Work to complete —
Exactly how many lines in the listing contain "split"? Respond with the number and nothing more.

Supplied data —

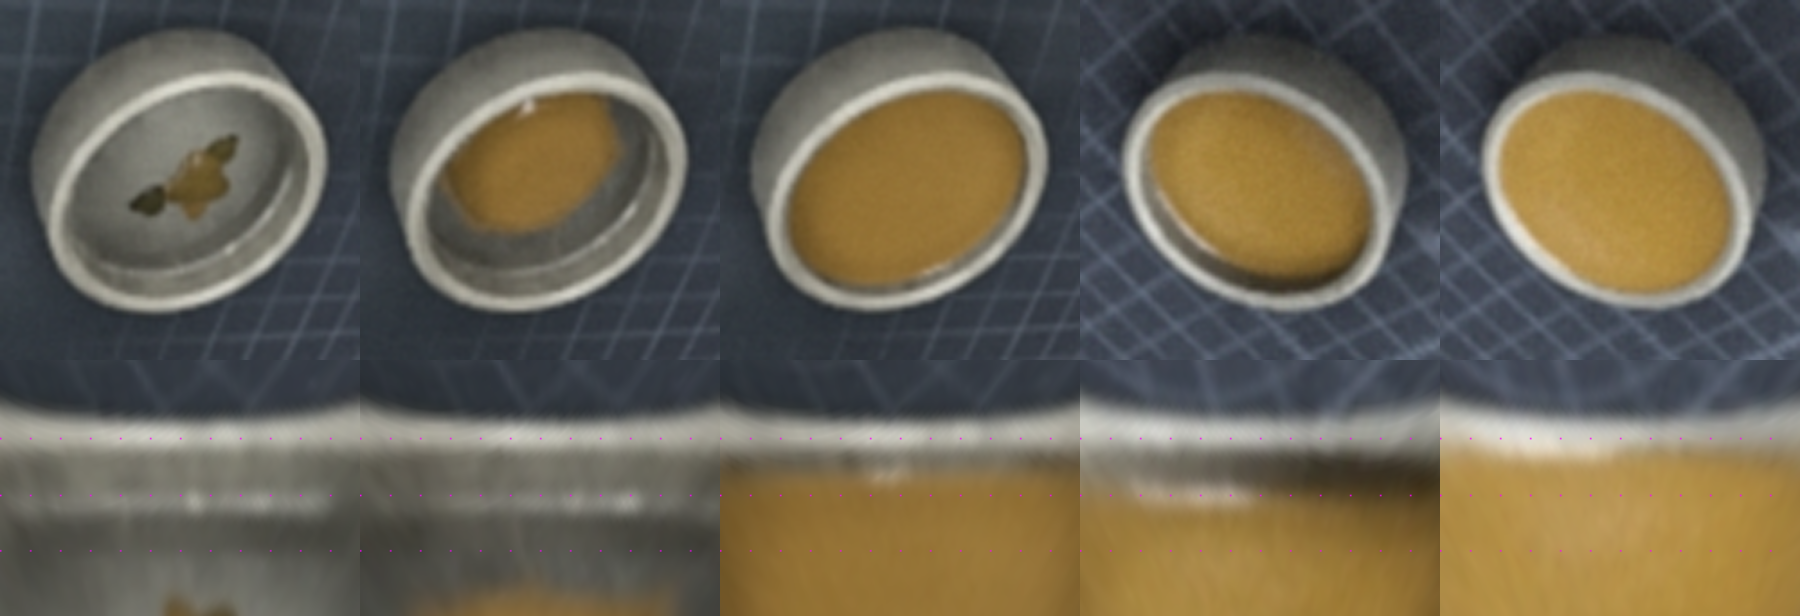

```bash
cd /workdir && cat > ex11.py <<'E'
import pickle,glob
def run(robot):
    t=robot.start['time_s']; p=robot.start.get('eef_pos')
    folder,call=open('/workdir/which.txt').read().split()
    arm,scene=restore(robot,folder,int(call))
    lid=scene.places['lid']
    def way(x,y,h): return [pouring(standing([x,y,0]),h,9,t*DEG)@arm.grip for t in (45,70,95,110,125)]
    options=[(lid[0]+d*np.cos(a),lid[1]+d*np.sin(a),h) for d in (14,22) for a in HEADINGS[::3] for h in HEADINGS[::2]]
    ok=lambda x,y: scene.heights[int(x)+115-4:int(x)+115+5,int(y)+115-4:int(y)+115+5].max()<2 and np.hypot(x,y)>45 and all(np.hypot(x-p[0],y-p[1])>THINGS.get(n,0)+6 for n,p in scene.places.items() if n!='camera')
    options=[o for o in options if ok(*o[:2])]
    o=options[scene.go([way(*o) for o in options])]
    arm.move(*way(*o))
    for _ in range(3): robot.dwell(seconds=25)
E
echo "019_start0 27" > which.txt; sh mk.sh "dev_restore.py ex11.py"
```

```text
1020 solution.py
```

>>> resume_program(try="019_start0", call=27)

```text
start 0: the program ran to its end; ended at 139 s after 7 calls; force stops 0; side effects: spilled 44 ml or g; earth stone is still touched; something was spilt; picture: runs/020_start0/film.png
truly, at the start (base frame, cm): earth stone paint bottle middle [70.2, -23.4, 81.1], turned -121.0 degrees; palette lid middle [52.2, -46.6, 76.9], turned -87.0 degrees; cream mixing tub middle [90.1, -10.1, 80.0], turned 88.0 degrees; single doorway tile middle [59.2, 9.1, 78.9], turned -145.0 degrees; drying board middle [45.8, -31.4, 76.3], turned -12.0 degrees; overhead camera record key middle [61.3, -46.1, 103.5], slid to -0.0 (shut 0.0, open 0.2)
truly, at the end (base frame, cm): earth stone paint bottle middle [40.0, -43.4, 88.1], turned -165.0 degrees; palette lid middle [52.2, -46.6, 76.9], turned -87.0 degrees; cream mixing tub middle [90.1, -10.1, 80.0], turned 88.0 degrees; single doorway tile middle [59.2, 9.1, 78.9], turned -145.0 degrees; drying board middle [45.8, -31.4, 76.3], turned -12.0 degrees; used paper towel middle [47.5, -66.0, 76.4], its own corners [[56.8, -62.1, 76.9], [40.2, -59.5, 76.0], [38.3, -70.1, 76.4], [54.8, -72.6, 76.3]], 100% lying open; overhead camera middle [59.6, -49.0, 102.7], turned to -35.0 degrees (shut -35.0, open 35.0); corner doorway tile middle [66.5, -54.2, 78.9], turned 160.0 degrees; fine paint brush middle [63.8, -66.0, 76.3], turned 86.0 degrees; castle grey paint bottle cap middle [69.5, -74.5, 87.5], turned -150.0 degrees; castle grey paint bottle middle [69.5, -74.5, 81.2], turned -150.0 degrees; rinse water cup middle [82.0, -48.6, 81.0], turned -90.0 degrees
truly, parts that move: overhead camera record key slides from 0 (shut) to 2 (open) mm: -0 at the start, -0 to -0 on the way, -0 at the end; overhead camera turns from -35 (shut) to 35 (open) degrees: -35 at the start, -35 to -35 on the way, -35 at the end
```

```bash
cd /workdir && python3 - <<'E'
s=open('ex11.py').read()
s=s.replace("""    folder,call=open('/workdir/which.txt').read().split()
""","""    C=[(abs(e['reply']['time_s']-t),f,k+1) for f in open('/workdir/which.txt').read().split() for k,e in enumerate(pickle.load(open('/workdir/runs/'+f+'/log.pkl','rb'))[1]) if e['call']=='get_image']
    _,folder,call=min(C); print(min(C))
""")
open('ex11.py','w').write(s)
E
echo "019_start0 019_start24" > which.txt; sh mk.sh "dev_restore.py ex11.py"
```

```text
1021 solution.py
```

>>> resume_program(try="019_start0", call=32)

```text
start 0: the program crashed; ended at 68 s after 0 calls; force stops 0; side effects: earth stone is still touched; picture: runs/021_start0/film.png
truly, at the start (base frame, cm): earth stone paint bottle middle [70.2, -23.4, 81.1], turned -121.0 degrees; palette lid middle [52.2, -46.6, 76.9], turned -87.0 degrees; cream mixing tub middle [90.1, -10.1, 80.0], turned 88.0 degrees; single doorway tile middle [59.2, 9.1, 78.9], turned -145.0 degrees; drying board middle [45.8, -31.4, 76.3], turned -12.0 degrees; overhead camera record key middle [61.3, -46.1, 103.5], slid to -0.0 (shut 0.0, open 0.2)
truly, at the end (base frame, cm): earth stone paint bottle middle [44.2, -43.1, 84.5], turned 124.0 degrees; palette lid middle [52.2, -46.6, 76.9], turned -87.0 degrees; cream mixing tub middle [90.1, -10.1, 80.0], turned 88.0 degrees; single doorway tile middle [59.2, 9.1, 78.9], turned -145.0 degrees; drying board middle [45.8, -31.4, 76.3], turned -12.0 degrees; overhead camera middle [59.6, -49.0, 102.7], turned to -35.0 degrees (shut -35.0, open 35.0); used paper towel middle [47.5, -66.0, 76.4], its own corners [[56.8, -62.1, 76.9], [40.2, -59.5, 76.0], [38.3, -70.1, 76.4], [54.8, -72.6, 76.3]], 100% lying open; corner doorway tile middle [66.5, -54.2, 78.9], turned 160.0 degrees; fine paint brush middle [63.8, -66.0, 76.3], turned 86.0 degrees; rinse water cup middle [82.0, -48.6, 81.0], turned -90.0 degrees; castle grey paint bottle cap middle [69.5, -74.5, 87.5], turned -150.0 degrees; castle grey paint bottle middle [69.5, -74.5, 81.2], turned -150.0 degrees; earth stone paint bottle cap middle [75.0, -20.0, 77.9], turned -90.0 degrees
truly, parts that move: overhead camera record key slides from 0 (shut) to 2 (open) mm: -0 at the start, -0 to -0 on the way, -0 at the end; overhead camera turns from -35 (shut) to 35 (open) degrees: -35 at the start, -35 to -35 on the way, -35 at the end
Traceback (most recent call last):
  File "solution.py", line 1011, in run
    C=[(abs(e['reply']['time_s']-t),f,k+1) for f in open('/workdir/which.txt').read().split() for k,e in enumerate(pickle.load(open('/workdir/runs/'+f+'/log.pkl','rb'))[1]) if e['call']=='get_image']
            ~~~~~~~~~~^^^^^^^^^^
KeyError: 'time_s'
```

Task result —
4